Peter Parker: lol mr starks name backwards
Wade Wilson: OMFG UR RIGHT
Tony Stark: @luke because i'm gonna add the other avengers to the chat
everyone besides us doesn't know ur alive.
Sam Wilson: wait who's the bish with my name?
Wade Wilson: OMG TWINSIES
Bruce Banner: Not twinsies. There is a huge age gap.
Shuri: ok boomer
Luke Banner: but what if they ask if i'm bruce's kid and they want to meet me?
Tony Stark: ok wait
ok FRIDAY did the smart stuff
here *link to @illusionmage*
(TONY STARK removed LUKE BANNER from the chat)
(TONY STARK added Mage to the chat)
Mage: a separate account?
Tony Stark: yep. completely untraceable. i also made some for my other secret identity heroes
*link to @spider-man*
*link to @griot*
*link to @deadpool*
(TONY STARK removed PETER PARKER, SHURI, WADE WILSON from the chat)

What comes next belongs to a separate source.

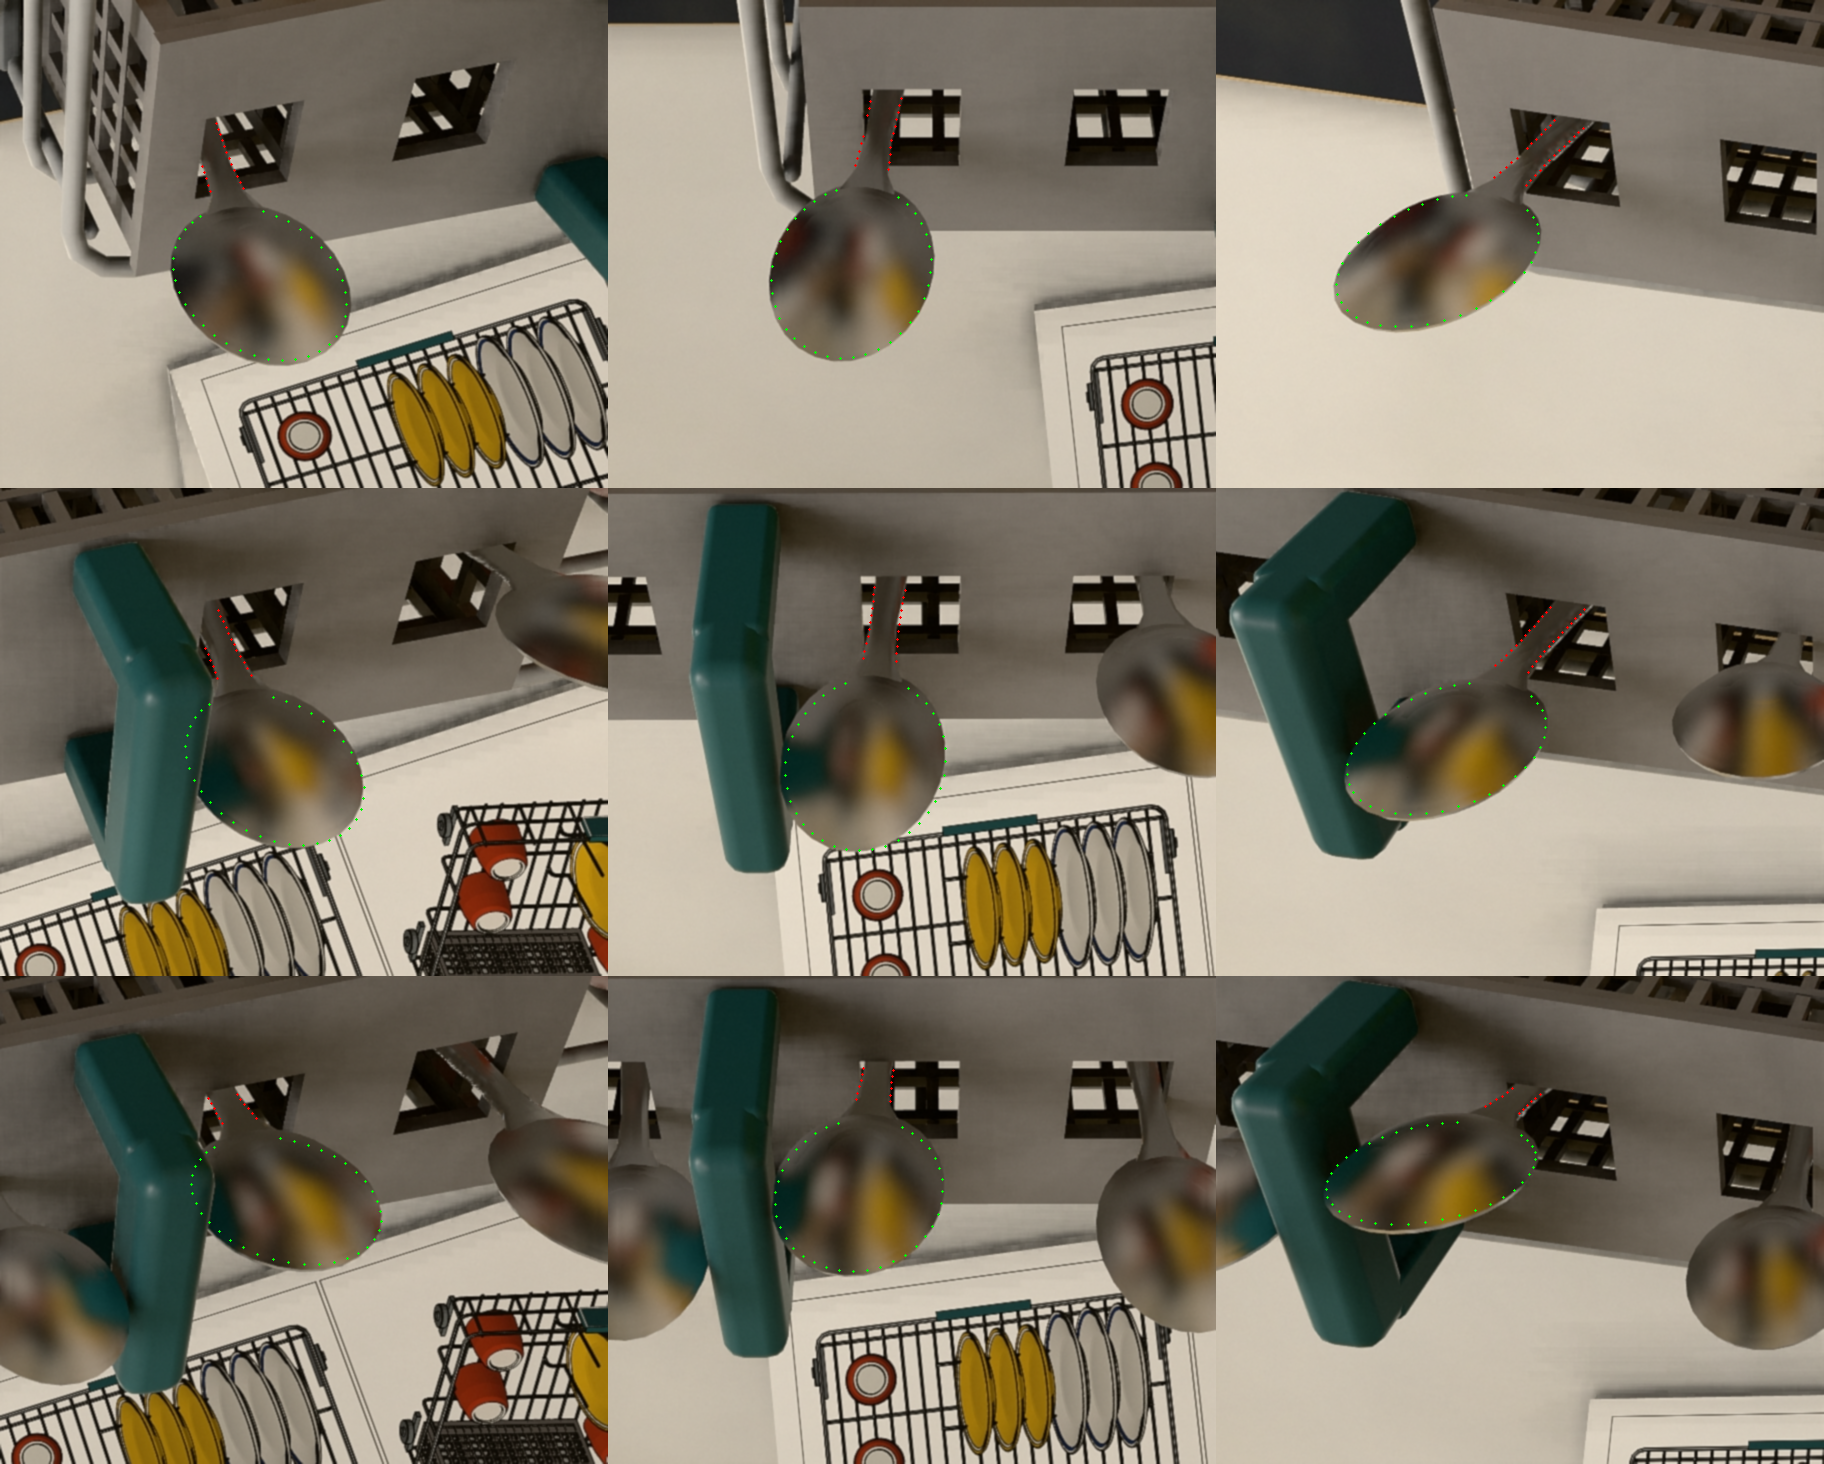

(TONY STARK added SPIDER-MAN, GRIOT, DEADPOOL to the chat)
Spider-Man: noiiiiiiiice
Deadpool: sweet! now i can post as my proper self!
Bruce Banner: Why does that scare me?
Thor: MH FRBDS/,,,
Mage: fuck
Bucky Barnes: Oh no! Steve doesn't like that kind of language!
Steve Rogers: ONE TIME!!! JUST THE ONE!!!
Tony Stark: thor i think your fingers are too big for the keyboard
Thor: I'm sorry, my friends. My hands are too big for the tiny Midgardian device, but Banner has shown me this device called a stark tab
Bruce Banner: StarkPad, Thor.
T'Challa: I'm sorry but the time difference in Wakanda makes it so your chatting is waking me up. Could you please slow down?
Shuri: no
Shuri: no
Shuri: no
Shuri: no
Shuri: no
Shuri: no
T'Challa: I hate you
Spider-Man: Mute the chat
T'Challa: Oh, then farewell my friends! Good night!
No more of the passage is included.